• Home
  • Updates
  • Myco-Consortium talk May 19: Hans-Otto Baral

Myco-Consortium talk May 19: Hans-Otto Baral

As part of the MST's membership in the Myco-Consortium series of Zoom talks, MST members are invited to join the presentation on Sunday, May 19th at 11:00am ET:

Orbiliomycetes: a diverse, species-rich group of inoperculate discomycetes with fascinating morphology and peculiar ecology

A talk by Hans-Otto Baral
Sunday May 19th, 11:00am ET

The Orbiliomycetes are a class of ascomycetes which belongs to the first which produced ascomata. It only includes one family, Orbiliaceae, with 10 genera and around 500 described species. Among them, the genus Orbilia is presently the most species-rich with around 415 species.

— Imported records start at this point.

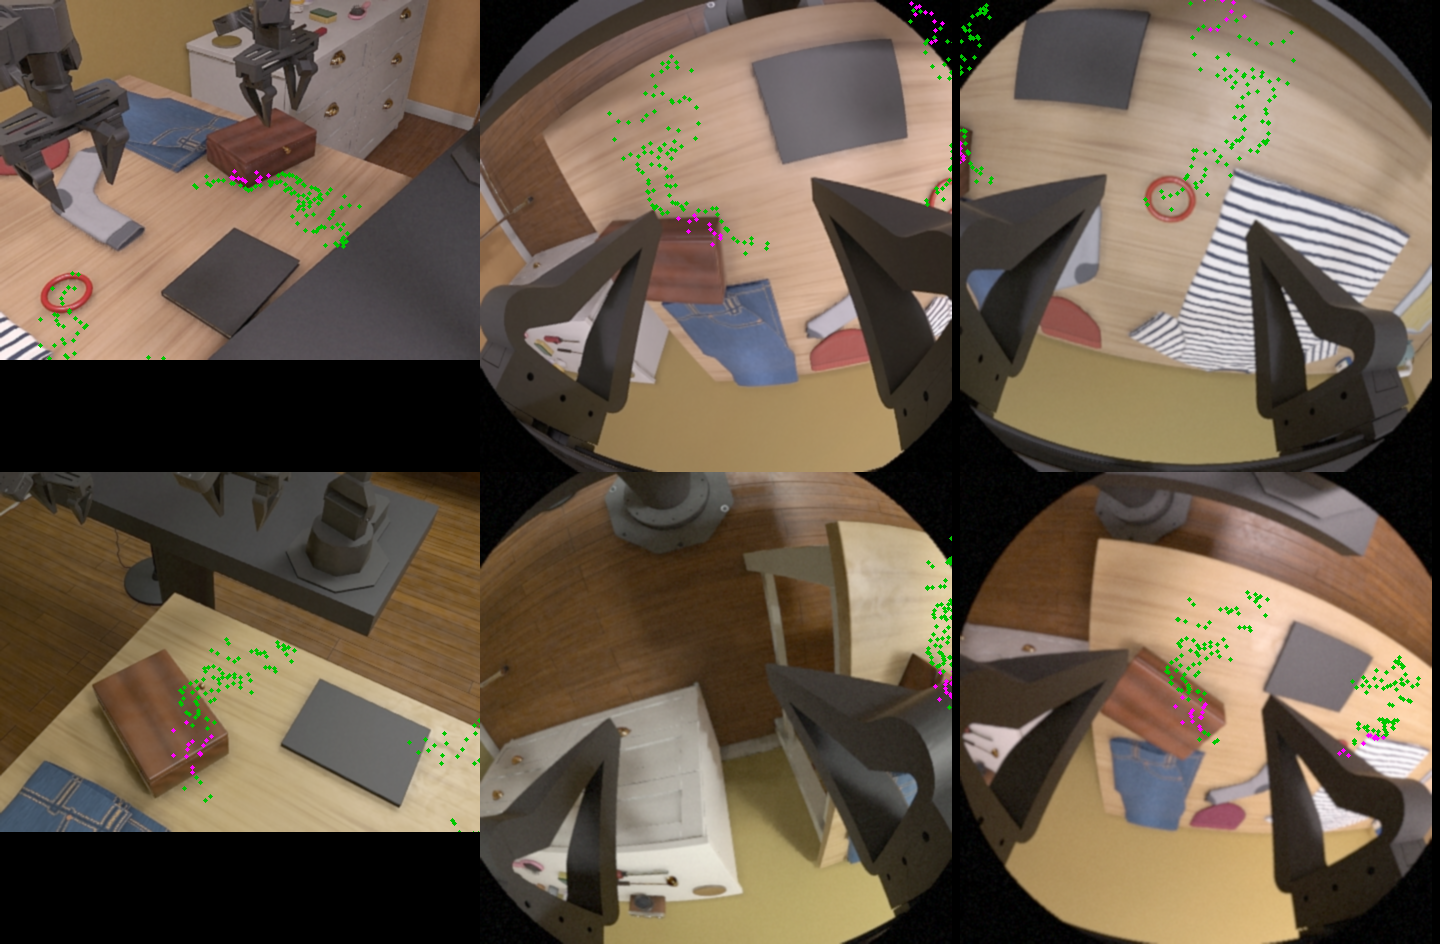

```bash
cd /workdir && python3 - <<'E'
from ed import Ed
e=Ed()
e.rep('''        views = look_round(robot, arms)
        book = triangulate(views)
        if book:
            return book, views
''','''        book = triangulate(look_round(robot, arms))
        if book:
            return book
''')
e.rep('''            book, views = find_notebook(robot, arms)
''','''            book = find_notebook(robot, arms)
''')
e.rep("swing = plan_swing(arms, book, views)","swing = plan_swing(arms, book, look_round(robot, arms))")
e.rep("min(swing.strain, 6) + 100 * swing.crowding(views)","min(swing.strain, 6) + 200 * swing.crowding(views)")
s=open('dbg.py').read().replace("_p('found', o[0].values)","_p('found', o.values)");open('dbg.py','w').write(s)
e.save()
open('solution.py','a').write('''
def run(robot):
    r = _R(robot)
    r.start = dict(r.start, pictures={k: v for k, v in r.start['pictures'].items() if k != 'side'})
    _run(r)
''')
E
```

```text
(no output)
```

Morphologically, the class is characterized by very small disc- or bowl-shaped fruiting bodies, usually 0.2–2 mm in diameter, with a whitish or reddish to yellowish or rarely brown to black color, and by ascospores containing a spore body, a refractive vacuolar organelle that only occurs in this class, and by a holoblastic hyphomycetous anamorph. Ascospores, spore bodies and the conidia of the anamorph develope highly diverse shapes. Spore bodies are not persistent in herbarium material and require study when still alive. The asci are always inamyloid and capable of active spore discharge, and vary between 8- and 128-spored. The species occur worldwide on dead wood and bark but also on herbaceous and fungal substrates. Many species are drought-tolerant, therefore, the highest species numbers have been recorded in arid areas. The neglect of this ecological niche is the main reason for the high number of newly described taxa in our monograph. In addition to the saprotrophic lifestyle, catching nematodes, rotifers, amoebas and even small insects is known in some species.


About Hans-Otto Baral

Hans-Otto Baral got interested in fungi through the ‘Pilzverein Stuttgart’, a mycological association in which also his father was a member. At the University of Tübingen under Franz Oberwinkler he made his diploma on the Sarcoscypha species complex. Later he concentrated on inoperculate discomycetes and, after presenting together with German Krieglsteiner a survey of the species known in Germany, published on various genera, including a taxonomic clarification around Hymenoscyphus fraxineus, the cause of the ash dieback disease. In 2016 he covered the non-lichenized discomycetes in a survey (‘syllabus’) of the families of ascomycetes. Various projects were done in collaboration with institutional and amateur colleagues world-wide. In 1992 he published a methodological paper about his so-called "vital taxonomy", which led to the monographic study of Orbiliomycetes as an exemplification of the taxonomic importance to study fungal cells in the living state.